Lack of Diversity = Poorer Financial Performance
If you’ve received decent Diversity and Inclusion training, you know this fact: companies with more diverse workforces and more diversity in the C-Suite perform better financially. And new report from McKinsey & Company underscores this fact yet again.
But sadly, the message doesn’t seem to be getting through to corporate leadership, especially in the US. The reality is that 97% of American companies have senior leadership that fails to reflect the demographics of the available workforce. The UK is only slightly better, with 78% failing to reflect.
What’s Going On? Human nature. As a species we are fundamentally tribal; we hang out and do business with those who are members of our tribe. This tribalism is in our DNA and goes all the way back to our hunter-gatherer pre-history. And for eons it worked well; it assured the survival of our tribes, even in the face of devastating onslaughts by other tribes.

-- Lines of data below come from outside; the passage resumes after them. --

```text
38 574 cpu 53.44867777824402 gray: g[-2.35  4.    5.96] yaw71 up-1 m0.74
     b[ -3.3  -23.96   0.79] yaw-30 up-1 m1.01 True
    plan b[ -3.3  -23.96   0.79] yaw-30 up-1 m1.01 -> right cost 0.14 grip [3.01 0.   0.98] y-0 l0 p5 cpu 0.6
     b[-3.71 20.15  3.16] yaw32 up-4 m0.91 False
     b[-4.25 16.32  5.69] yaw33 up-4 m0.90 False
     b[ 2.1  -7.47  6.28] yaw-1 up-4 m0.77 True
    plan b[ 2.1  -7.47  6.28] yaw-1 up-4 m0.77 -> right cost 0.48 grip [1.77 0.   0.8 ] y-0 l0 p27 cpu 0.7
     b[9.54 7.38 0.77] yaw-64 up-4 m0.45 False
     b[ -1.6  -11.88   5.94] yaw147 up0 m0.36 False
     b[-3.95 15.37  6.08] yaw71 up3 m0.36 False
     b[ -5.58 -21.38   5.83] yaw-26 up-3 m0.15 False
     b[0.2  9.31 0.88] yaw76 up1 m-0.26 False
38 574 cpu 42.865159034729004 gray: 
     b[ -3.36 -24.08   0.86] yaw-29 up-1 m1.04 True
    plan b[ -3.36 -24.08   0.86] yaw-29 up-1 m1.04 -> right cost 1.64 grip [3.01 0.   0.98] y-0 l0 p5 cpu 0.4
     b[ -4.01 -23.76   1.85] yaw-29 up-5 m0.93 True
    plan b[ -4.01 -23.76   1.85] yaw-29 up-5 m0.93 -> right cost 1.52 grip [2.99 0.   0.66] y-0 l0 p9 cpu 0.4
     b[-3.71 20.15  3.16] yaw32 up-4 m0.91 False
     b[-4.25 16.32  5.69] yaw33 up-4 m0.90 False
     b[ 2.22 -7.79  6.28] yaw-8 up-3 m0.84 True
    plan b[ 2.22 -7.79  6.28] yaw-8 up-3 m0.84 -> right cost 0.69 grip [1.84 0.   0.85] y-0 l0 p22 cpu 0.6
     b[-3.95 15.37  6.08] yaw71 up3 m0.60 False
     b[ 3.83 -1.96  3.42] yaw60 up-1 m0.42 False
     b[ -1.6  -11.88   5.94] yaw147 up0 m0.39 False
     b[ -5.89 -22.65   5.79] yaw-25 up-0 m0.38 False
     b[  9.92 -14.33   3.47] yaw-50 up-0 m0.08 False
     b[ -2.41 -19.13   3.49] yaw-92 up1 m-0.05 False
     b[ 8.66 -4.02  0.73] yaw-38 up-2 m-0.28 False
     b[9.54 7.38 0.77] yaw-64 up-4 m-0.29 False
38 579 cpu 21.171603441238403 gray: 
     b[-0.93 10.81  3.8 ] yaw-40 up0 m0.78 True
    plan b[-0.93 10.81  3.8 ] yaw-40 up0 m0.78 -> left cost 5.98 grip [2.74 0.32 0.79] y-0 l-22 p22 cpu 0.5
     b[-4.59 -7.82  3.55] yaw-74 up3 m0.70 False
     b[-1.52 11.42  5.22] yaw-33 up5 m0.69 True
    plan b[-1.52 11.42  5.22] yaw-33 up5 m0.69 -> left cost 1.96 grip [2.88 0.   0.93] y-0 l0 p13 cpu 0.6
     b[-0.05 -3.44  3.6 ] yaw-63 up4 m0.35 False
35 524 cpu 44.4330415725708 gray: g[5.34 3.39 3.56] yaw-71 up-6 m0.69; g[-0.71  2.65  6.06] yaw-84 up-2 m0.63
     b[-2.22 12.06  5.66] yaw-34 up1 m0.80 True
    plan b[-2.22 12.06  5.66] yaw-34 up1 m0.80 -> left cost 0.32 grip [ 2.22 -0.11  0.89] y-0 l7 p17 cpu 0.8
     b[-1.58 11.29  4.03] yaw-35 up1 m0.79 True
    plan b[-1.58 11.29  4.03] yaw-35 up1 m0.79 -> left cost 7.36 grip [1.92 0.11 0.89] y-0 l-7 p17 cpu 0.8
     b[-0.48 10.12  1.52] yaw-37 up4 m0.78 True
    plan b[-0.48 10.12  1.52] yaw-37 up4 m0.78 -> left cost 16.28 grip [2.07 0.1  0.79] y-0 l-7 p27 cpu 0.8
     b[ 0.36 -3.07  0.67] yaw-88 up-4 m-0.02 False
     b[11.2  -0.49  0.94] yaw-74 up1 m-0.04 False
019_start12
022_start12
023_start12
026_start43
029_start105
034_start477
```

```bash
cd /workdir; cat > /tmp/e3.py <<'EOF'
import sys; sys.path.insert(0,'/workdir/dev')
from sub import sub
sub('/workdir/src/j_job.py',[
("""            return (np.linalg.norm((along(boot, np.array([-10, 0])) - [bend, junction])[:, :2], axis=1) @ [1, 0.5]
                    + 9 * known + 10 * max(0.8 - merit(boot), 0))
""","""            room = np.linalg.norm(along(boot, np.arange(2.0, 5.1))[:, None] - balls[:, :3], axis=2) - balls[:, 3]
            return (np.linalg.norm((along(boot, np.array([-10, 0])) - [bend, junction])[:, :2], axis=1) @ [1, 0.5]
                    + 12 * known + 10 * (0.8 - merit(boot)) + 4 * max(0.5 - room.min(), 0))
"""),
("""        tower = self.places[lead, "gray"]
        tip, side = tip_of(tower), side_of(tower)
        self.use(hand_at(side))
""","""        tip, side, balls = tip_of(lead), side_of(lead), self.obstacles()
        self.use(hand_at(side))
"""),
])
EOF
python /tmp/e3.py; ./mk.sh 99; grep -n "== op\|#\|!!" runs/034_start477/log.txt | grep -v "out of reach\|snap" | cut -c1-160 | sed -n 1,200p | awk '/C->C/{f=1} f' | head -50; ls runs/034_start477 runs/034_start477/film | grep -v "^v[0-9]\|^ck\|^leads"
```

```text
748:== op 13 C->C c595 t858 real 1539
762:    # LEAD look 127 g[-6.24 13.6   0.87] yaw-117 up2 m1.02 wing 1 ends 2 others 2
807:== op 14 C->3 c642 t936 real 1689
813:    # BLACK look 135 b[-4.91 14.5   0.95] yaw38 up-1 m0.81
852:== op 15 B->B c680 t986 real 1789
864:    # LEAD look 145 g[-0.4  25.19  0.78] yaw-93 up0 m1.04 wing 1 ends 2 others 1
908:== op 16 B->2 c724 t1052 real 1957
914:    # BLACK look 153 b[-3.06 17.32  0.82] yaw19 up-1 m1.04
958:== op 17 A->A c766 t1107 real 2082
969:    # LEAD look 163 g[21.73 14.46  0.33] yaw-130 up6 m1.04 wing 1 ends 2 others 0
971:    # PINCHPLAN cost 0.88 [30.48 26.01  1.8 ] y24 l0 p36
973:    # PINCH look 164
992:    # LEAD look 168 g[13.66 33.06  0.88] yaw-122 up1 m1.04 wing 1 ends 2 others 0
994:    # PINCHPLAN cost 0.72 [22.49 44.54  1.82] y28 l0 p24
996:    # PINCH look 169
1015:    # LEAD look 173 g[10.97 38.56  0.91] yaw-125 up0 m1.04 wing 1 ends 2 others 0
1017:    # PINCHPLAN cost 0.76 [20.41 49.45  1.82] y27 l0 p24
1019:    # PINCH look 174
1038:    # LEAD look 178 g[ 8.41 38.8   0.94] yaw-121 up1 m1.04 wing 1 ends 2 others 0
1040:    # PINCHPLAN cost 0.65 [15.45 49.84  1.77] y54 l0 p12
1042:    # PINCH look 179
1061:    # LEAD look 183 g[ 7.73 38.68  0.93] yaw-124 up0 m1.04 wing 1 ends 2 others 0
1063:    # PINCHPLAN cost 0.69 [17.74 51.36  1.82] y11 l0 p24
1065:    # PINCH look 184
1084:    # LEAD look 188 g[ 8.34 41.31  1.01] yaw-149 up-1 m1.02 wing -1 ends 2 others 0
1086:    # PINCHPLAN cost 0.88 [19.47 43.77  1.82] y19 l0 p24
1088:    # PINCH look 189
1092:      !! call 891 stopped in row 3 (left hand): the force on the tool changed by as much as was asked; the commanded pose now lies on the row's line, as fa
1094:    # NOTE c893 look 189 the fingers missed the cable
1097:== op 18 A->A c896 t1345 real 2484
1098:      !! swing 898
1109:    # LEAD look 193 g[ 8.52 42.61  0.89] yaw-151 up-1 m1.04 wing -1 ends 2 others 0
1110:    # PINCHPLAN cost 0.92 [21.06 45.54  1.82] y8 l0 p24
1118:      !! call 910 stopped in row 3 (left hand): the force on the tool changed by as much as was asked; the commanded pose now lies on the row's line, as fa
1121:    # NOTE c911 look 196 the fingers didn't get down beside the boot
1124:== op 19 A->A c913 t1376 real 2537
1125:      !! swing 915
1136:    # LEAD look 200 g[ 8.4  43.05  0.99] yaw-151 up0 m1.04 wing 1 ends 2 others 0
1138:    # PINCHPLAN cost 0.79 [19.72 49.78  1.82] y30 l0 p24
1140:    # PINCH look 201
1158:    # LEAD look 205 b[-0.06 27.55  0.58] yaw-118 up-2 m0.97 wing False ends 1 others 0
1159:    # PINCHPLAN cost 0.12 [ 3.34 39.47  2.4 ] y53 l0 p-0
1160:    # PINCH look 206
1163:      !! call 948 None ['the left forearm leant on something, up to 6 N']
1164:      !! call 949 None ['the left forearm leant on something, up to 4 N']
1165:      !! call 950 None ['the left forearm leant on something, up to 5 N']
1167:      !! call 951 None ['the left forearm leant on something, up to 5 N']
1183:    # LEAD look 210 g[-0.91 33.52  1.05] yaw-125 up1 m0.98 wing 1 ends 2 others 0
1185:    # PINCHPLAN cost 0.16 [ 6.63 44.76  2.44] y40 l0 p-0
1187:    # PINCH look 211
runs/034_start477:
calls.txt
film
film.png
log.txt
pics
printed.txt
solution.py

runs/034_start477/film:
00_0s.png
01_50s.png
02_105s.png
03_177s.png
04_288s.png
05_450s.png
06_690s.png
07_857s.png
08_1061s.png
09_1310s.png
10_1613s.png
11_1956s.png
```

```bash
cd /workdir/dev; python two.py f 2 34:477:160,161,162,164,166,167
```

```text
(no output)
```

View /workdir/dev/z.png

But today, the fact is all of the world’s tribes are taking part in the global business community. Savvy leaders get the business case for valuing and leveraging diversity: they make more money when they do. But, it takes effort and a willingness to respect and trust those who are not of our tribe. And so, in the face of overwhelming anounts of work, responsibilities and deliverables, we take the easy route and keep working with those of our tribe and unconsciously exclude those who are different.
If you want better financial performance, one place to start is with respect for others who are different from you. It makes good business sense.